Still, 15 years of trying has not yet managed to produce a non-PARP targeting agent that has progressed to phase III trials, let alone an approved one.

"ATR makes total sense, ATM makes total sense, CHK makes total sense. And yet," Iain McNeish, professor of oncology at Imperial College London and director of the Ovarian Cancer Action Research Centre, told BioWorld Insight.

There are several possibilities for why targeting the DDR beyond PARP has been a challenge that has so far stymied any development beyond phase II.

The most prosaic possibility is the same old story. There are "real issues with toxicity, and real quandaries about the best patient populations," Azad said.

Myeloid cells are particularly sensitive to DNA damage, and particularly when given in combination with other agents that also cause myeloid toxicity, dose reductions may be necessary that push the agents below their threshold for efficacy – a fate that befell, among other drugs, ATR inhibitor VX-970/M6620.

As single agents, such drugs have had, at best, modest clinical benefit, but also minimal toxicity, Azad said. But "that changes completely when we add in the carboplatinum."

Those challenges may yet be overcome, McNeish said, adding that temozolomide, which was approved for glioblastoma in 2005, was close to being shelved by the time its developers figured out a regimen that would allow it to be successful.

Encouraging insights into how sequencing might work were published in the June 10, 2019, issue of Cancer Cell, where researchers from MD Anderson Cancer Center reported that in preclinical ovarian cancer models, sequential treatment with a PARP inhibitor followed by inhibitors of Wee1 or ATR had the same therapeutic efficacy as concurrent treatment, but reduced toxicity. With sequential treatment, healthy cells were able to recover from the damage done by the first drug in time to withstand the second. Cancer cells, which have a higher ongoing level of replication stress, were not able to recover from the first drug to the same degree, making them selectively vulnerable to sequential treatment.

Other studies have shown that P53 is a promising biomarker for sensitivity to Wee1 inhibitors, and the two proteins may have a synthetic lethal relationship analogous to that of BRCA and PARP.
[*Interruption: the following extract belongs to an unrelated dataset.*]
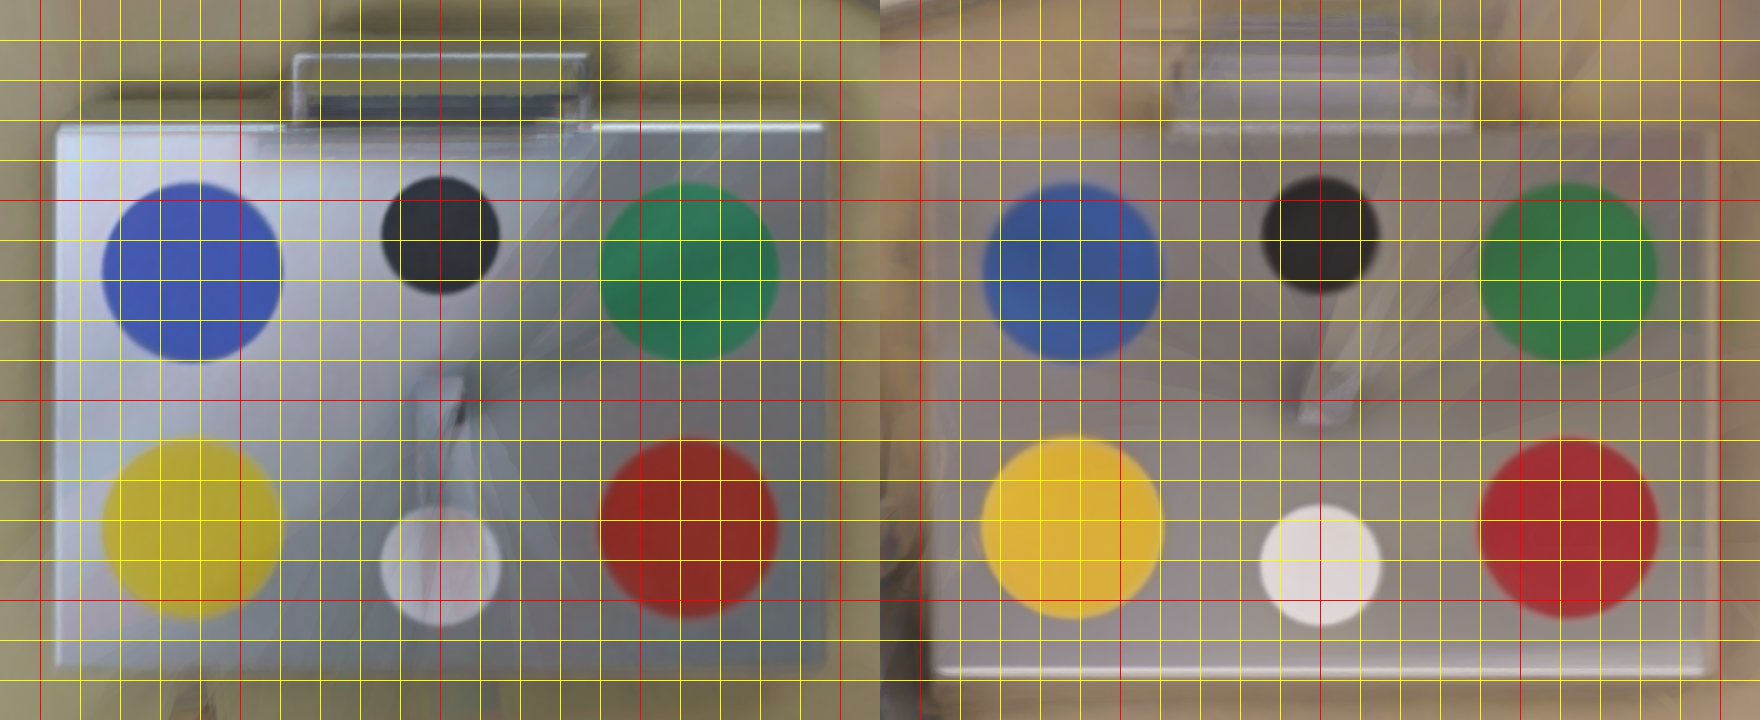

One reason for optimism is that even PARP inhibitors themselves were to an extent late bloomers. The first PARP inhibitor to enter the clinic, Rubraca (rucaparib), was originally meant as a chemotherapy potentiator and was stymied by – wait for it – myeloid toxicity. It was not until the identification of BRCA mutations as synthetic lethal with PARP inhibition that PARP inhibitors found their sweet spot.

It is also possible, though, that PARP inhibitors are achieving their therapeutic effects via additional mechanisms besides blocking the repair of single-stranded DNA breaks. McNeish said that there are 18 members of the PARP family, including mitochondrial PARPs, with multiple different functions.

"There may be other things going on that we are still not fathoming."